Les ordinateurs sont binaires, c’est-à-dire qu’ils opèrent par oscillation entre deux états exclusifs. Mais les états 0 et 1, « on » et « off », true et false, n’ont pas de valeur en soi, sauf dans leur valeur d’opposition relative. Mais cette opposition ne crée pas de sens, même si cela construit une tension interne, et donc une structure idéologique de la machine. Pour qu’il y ait sens (signification), il nous faut un sens (orientation), et le 0/1 informatique n’échappe pas à cette nécessité. Il est vrai que les ordinateurs sont remplis de valeurs purement arbitraires, mais le rôle des ces valeurs sont tout sauf abitraires car elles définissent des états très particuliers de la machine en s’enfilant dans des emplacements spécifiques qui attribuent des roles spécifiques à la machine à tel ou tel moment de son déroulement. Un ordinateur est remplit de valeurs arbitraires qui définissent des états spécifiques, ce qui semble totalement absurde pour nous, puisque c’est avec du n’importe-quoi que la machine construit des spécificités.
En réalité, c’est la localisation de la machine et sa nécessité d’opérer par rouages spatiales qui définissent ce jeu du n’importe-quoi-spécifique. Tout comme il y a un emplacement d’une barrette de mémoire ou d’une instruction-en-train-d’être-calculée, il y a un emplacement de chacune des valeurs arbitraires de la machine. En regardant dans une liste de « régistres » d’un Gameboy, par exemple, nous voyons que le tout premier registre — 0x000 — contrôle l’affichage vidéo et contient une série de 16 sous-emplacements (cf. GBATEK pour une liste de toutes les registres du console Gameboy Advance et leur signification). Chacun de ces emplacements peut contenir soit un 0, soit un 1, et le programmeur (ou le programme) est libre de choisir n’importe laquelle de ces deux valeurs.
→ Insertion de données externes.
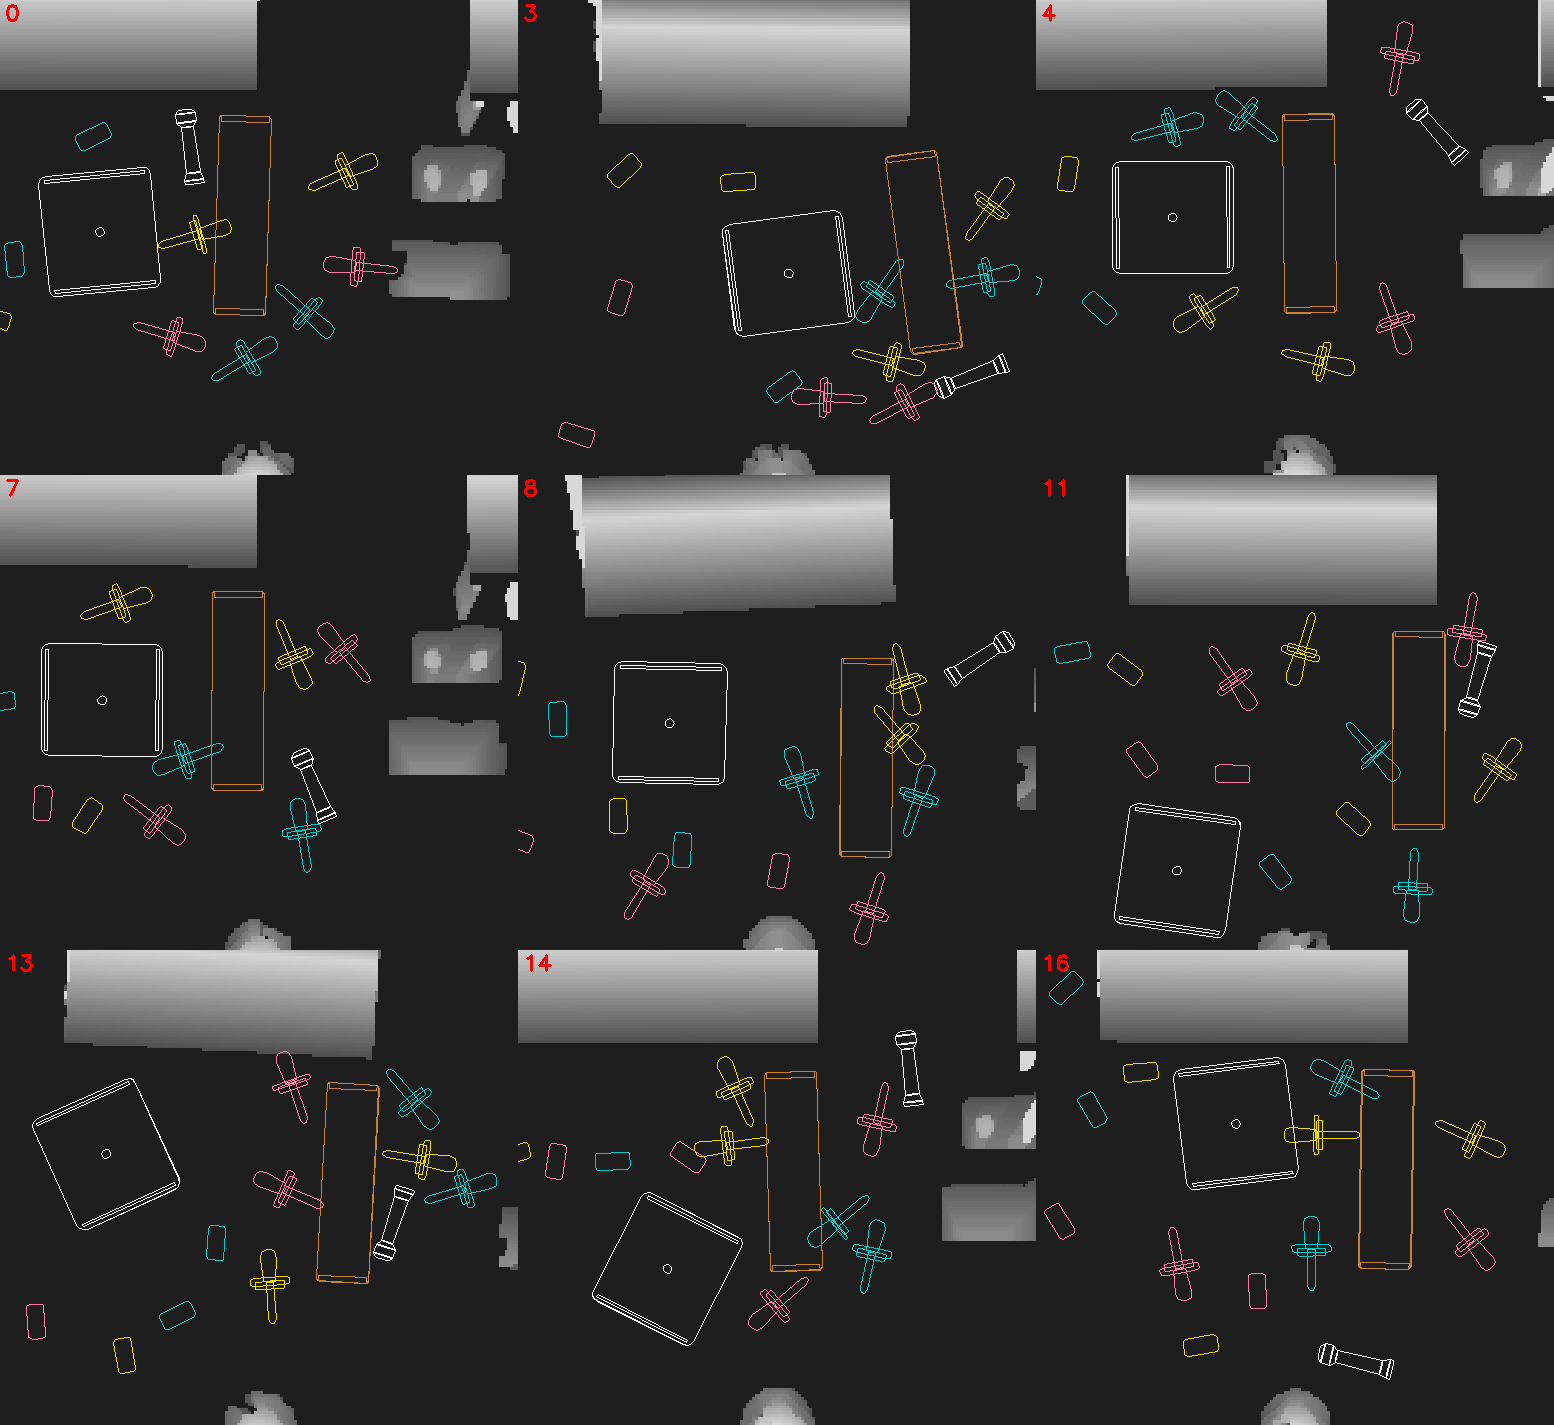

Par contre, la conséquence de ce choix n’est absoluement pas arbitraire et aura des conséquences : si nous plaçons une valeur de « 1 » dans le premier emplacement, nous activons une résolution d’affichage de 240 x 160 pixels; mais si nous attribuons une deuxième valeur « 1 » deux emplacements plus loin, nous activons une toute autre résolution d’affichage, c’est-à-dire 160 x 128 pixels. Le système est extrêmement précis, avec chaque emplacement qui signifie quelque chose de très précis (« cette image est visible », « celle-là n’est pas visible », « générer une fréquence nkHz », etc). Un emplacement est potentiellement très différent de son emplacement voisin.
Il y aura donc un sens pour les machines algorithmiques, qui se définit dans la disposition ou la configuration des emplacements. C’est l’héritage de la Turing Machine et le rôle qu’elle donne à la spatialisation dans le contrôle du flux de l’algorithme. Dans les consoles de jeu vidéo, le choix de ces emplacements peut déterminer des stratégies économiques significatives. Dans le jeu de l’emulation, on peut changer l’emplacement physique en lui donnant une nouvelles adresse, sans affecter le comportement : par un simple procédé de déroutage on achimine les données déstinées à un emplacement a vers un emplacement b. Ce qui construit au final une nouvelle architecture à l’intérieur d’une autre, et en quelque sorte une forme d’hyperspatialisation : on ne perd pas l’importance de l’emplacement dans la définition du « sens » de la machine, mais l’emplacement exacte de cet emplacement devient lui-même arbitraire. C’est probablement pour cette raison que les nouvelles générations de console de jeu vidéo, comme le Xbox360 ou le Playstation3, contiennent chacun un « hypervisor », qui détermine le rôle des emplacements, et contrôle donc le détournement des emplacement, ce qui permet aux deux sociétés — Microsoft et Sony — de contrôler l’accès à la puissance de leurs machines respectives.